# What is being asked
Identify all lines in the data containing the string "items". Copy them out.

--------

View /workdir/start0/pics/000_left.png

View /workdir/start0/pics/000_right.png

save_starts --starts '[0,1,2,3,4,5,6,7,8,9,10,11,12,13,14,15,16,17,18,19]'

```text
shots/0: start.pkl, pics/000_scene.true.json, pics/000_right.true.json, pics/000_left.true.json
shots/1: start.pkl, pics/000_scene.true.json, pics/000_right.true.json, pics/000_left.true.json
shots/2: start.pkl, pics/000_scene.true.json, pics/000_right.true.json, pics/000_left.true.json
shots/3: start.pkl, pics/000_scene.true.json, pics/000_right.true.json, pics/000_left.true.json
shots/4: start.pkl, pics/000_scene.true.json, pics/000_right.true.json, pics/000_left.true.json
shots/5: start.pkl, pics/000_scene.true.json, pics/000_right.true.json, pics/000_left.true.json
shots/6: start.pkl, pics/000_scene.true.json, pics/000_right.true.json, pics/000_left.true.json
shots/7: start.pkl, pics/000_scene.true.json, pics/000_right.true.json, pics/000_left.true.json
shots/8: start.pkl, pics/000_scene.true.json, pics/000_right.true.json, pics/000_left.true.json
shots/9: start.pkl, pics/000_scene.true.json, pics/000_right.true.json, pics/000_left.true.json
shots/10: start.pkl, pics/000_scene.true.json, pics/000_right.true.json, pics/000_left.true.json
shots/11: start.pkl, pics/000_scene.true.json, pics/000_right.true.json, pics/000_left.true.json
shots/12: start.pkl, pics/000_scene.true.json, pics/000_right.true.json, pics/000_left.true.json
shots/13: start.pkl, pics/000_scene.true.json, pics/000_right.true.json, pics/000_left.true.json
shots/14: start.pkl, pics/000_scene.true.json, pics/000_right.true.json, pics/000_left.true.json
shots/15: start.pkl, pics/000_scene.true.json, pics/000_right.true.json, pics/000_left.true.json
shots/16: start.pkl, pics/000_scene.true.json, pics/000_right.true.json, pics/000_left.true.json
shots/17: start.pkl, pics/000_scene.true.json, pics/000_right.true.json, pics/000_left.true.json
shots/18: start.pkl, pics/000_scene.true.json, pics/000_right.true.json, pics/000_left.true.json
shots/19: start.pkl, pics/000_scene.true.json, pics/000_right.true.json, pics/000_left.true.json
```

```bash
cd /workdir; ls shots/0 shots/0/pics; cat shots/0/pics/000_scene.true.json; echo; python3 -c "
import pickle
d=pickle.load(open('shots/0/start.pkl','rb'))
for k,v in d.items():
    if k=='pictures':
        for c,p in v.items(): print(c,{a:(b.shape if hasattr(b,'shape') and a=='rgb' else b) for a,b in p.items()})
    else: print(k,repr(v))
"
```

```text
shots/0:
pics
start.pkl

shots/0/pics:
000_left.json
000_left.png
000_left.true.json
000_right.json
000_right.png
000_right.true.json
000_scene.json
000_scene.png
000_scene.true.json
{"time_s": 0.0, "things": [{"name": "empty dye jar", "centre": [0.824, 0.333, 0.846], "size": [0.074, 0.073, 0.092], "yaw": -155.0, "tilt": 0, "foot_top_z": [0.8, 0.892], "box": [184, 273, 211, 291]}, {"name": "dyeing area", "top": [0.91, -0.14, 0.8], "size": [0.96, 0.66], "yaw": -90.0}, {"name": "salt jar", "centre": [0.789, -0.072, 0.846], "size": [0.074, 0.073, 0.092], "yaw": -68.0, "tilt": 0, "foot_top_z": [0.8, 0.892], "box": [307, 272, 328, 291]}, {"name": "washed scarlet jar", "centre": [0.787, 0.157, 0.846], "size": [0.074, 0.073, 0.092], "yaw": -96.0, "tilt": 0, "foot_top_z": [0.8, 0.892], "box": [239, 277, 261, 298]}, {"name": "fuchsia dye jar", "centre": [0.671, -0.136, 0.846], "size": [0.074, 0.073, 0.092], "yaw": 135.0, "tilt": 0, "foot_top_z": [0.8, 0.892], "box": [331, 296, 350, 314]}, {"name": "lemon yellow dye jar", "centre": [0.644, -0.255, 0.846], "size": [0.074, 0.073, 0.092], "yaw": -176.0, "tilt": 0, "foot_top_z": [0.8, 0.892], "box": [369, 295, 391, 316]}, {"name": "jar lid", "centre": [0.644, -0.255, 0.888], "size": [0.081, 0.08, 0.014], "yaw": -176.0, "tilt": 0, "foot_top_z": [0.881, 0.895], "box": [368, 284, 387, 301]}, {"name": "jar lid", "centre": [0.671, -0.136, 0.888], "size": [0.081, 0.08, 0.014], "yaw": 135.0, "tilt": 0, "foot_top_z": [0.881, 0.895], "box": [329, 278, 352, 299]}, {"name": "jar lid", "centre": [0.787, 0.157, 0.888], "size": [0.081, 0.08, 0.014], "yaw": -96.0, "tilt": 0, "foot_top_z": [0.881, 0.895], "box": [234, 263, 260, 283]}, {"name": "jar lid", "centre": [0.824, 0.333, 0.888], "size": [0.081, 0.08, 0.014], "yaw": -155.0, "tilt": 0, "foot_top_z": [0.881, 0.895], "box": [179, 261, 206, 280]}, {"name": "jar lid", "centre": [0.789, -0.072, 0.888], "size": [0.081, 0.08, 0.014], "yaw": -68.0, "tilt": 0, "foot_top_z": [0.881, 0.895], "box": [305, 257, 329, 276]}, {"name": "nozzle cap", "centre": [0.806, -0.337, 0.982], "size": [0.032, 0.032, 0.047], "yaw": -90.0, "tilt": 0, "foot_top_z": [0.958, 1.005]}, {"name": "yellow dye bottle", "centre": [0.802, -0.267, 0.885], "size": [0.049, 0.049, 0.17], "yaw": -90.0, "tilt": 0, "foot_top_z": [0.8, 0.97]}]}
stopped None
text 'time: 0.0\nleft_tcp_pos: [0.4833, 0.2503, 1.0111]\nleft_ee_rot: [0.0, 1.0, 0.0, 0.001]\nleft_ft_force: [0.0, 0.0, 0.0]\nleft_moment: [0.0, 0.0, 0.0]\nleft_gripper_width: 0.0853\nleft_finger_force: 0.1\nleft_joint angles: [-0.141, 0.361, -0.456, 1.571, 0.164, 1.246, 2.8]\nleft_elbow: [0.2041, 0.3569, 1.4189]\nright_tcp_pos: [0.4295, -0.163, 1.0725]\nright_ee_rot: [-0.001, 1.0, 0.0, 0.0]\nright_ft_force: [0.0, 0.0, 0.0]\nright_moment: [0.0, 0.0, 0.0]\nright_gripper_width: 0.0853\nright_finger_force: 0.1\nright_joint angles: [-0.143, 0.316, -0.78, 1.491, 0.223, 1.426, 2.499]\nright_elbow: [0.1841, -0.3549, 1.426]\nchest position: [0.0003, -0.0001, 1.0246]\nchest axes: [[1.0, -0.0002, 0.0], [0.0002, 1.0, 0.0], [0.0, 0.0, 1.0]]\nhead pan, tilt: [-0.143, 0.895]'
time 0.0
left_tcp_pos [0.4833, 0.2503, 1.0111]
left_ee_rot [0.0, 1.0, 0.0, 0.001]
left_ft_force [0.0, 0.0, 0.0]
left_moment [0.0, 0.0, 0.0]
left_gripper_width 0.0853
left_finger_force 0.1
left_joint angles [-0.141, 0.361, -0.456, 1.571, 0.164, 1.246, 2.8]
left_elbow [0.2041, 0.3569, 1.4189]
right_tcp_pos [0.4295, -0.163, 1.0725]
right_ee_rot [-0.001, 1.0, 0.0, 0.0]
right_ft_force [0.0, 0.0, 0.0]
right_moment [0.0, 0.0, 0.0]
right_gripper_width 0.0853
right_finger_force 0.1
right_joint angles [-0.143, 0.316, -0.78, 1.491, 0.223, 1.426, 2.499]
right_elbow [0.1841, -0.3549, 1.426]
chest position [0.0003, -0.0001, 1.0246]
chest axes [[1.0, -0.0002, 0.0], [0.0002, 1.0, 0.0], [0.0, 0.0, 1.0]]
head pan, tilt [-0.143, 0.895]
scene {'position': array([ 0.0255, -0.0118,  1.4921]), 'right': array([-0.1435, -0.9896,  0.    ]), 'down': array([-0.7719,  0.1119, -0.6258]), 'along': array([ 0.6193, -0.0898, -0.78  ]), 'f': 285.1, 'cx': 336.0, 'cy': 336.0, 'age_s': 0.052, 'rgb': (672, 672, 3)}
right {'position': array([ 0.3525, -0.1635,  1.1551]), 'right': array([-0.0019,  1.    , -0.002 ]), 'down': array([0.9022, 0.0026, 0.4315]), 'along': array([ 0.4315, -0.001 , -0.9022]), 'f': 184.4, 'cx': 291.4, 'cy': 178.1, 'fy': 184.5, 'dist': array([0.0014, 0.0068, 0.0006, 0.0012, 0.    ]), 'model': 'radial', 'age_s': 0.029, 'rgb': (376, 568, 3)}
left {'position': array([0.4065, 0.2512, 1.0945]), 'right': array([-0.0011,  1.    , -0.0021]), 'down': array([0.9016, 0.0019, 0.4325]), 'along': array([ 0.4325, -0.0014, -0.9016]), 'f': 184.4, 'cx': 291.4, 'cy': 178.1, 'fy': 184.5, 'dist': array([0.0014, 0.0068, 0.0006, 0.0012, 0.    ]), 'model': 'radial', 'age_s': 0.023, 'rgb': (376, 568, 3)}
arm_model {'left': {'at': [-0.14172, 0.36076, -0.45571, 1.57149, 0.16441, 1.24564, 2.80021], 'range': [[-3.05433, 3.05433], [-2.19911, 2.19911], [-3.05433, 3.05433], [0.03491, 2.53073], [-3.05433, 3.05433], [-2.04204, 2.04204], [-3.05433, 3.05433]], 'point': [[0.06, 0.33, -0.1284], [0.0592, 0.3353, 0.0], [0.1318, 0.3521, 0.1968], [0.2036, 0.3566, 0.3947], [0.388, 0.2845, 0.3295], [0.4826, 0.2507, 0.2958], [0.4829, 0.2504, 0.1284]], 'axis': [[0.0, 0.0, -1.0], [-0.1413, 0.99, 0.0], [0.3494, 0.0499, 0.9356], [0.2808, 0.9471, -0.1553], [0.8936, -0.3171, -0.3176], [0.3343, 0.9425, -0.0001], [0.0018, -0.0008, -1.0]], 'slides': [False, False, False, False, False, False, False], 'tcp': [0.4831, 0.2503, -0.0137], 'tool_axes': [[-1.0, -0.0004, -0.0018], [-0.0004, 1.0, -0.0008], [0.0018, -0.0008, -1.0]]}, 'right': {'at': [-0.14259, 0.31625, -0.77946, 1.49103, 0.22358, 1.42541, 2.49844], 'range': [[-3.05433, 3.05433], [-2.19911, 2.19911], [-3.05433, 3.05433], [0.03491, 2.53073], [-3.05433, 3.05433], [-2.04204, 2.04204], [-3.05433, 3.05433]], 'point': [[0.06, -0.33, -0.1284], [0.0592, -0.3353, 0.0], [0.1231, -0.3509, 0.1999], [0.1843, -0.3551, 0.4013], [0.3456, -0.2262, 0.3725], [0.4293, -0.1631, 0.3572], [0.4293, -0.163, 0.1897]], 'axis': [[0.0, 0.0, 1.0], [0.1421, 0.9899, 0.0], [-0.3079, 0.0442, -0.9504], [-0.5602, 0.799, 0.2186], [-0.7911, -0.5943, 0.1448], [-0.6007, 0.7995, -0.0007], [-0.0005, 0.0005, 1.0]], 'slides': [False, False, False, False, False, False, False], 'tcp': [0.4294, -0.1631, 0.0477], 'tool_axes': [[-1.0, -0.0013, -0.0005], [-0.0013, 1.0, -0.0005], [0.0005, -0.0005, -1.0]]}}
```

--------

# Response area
for k,v in d.items():
        for c,p in v.items(): print(c,{a:(b.shape if hasattr(b,'shape') and a=='rgb' else b) for a,b in p.items()})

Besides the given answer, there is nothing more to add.